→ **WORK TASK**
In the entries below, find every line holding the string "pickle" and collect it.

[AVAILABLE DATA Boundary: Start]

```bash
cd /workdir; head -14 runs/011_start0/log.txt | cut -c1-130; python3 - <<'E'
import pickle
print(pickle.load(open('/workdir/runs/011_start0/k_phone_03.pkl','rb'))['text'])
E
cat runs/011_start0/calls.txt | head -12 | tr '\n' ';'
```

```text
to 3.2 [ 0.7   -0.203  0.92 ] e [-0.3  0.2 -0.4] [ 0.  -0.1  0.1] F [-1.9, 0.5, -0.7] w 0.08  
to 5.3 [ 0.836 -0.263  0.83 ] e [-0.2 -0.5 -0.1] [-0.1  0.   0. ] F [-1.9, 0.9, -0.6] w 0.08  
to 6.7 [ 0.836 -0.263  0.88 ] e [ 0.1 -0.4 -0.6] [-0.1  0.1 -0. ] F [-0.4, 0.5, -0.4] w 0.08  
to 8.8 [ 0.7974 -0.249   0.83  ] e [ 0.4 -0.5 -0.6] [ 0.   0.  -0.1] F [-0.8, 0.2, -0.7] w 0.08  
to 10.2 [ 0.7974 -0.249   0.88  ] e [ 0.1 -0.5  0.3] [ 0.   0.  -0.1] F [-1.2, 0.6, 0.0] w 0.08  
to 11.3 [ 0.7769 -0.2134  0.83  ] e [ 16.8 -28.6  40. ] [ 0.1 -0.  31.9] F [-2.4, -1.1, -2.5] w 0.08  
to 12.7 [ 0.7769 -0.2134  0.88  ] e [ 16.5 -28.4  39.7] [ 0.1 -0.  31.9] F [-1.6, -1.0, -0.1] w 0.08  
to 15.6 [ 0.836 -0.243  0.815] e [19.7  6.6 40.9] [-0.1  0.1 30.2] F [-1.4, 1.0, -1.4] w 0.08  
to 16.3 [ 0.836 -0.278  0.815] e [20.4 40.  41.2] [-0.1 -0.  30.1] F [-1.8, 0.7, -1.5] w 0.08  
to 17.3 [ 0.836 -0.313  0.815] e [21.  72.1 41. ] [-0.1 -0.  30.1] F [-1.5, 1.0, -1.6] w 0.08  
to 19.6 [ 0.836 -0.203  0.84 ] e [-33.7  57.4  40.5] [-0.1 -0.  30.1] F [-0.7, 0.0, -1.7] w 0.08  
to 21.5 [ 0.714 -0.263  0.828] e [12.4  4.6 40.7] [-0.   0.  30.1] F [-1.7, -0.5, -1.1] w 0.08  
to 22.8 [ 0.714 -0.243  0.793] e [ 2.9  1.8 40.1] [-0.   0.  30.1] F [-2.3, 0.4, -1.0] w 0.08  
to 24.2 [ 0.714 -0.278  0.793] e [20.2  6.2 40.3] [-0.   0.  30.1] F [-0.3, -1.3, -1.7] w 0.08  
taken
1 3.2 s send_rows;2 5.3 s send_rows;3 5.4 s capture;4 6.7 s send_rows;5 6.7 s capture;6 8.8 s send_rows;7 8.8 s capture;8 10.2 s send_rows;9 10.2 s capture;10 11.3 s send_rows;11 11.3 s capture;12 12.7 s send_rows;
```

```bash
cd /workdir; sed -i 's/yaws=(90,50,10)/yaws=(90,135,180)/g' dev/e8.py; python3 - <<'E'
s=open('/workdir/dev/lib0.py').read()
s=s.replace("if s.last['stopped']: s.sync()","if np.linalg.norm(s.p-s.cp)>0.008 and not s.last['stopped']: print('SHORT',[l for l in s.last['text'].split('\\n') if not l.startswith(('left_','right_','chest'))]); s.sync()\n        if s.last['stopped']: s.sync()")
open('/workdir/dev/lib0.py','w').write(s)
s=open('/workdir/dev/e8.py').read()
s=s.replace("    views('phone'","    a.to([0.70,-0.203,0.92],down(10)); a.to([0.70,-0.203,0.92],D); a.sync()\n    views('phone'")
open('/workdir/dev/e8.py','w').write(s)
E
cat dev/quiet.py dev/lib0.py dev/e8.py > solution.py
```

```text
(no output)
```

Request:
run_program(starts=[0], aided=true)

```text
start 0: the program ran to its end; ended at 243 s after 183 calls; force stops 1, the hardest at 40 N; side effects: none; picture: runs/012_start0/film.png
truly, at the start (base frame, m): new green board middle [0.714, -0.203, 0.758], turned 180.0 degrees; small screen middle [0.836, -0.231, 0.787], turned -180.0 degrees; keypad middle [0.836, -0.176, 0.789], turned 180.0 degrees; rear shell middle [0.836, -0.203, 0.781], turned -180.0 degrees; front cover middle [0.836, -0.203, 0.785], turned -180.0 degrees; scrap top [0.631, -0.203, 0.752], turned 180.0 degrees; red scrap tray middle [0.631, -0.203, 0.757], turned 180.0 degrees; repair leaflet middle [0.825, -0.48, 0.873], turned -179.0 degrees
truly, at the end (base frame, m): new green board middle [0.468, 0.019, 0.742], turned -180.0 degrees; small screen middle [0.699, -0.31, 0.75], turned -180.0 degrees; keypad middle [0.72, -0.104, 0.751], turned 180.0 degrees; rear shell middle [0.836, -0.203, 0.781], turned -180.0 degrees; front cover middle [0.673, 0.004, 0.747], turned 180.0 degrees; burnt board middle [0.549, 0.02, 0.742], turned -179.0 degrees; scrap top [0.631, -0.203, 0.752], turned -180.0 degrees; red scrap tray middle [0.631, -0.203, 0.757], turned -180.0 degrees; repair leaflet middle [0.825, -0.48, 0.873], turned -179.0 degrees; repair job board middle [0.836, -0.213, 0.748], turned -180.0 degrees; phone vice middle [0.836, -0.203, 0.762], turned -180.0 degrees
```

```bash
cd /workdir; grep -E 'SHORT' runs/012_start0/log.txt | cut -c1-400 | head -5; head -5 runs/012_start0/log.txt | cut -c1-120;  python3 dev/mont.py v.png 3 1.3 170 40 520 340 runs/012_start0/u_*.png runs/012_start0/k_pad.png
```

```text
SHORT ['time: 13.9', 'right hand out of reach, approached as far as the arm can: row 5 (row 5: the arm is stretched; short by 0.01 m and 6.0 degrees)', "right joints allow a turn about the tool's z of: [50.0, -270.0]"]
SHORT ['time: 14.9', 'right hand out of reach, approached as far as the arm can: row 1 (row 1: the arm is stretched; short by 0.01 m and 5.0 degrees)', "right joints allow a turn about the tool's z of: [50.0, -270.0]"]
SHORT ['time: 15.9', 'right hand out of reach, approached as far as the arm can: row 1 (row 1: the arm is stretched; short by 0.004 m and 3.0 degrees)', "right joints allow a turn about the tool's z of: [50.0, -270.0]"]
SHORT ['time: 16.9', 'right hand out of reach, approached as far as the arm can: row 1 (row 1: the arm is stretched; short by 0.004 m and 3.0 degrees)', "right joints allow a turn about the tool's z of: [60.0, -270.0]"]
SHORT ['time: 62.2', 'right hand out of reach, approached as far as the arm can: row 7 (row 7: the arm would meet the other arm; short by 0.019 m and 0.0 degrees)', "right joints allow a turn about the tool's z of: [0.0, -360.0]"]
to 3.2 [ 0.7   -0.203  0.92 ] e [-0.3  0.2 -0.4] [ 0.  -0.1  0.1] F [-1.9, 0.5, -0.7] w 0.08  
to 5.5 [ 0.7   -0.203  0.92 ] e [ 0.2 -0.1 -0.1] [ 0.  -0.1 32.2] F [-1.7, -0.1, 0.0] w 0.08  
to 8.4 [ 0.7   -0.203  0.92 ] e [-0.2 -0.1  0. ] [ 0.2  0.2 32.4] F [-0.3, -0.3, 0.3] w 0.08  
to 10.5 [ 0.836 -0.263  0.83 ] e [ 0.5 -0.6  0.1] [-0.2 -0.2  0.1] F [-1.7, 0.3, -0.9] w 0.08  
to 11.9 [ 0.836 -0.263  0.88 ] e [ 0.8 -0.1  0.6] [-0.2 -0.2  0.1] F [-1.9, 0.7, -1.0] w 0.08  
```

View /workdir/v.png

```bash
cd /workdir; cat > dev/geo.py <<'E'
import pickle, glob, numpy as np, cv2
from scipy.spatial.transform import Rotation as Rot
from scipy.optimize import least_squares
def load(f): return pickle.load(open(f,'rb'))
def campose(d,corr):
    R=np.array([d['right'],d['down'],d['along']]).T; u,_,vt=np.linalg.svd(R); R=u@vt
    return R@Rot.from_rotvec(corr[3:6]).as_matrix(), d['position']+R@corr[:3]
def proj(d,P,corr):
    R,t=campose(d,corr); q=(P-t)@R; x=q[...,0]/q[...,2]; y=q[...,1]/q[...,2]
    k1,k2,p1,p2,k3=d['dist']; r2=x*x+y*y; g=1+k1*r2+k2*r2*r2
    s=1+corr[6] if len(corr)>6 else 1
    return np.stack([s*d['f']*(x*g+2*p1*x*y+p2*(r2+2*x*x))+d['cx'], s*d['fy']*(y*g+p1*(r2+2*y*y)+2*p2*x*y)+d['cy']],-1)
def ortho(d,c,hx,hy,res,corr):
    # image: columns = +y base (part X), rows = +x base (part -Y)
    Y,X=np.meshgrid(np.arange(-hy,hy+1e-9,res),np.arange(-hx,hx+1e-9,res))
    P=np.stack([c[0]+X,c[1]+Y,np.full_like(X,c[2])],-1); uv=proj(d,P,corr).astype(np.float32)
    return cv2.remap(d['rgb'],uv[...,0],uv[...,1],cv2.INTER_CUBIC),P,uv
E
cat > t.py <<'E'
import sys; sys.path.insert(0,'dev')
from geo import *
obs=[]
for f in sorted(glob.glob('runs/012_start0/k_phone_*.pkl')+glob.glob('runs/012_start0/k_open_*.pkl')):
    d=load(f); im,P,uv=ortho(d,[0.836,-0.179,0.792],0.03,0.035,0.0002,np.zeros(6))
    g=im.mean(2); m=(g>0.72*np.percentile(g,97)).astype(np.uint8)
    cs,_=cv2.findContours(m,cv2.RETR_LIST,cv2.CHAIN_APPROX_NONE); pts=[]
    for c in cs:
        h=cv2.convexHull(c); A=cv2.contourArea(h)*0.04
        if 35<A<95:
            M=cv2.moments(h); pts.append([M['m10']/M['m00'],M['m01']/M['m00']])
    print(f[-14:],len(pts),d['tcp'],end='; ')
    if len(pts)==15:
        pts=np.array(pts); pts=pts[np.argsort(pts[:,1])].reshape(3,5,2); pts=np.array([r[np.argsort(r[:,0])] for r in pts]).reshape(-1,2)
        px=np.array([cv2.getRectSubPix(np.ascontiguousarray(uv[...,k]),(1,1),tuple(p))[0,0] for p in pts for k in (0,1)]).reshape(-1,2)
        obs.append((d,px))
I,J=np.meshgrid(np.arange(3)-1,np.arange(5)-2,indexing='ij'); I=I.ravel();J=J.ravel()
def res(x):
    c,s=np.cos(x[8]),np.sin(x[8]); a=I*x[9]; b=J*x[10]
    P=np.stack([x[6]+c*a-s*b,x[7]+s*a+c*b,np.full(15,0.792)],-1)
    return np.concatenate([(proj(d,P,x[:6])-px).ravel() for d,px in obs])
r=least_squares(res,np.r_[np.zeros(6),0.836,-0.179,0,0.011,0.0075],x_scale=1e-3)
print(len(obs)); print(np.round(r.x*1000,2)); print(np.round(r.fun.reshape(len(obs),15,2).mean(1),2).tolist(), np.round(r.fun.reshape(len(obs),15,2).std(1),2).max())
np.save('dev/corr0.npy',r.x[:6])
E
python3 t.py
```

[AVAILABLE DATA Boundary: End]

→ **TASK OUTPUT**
import pickle
print(pickle.load(open('/workdir/runs/011_start0/k_phone_03.pkl','rb'))['text'])
import pickle, glob, numpy as np, cv2
def load(f): return pickle.load(open(f,'rb'))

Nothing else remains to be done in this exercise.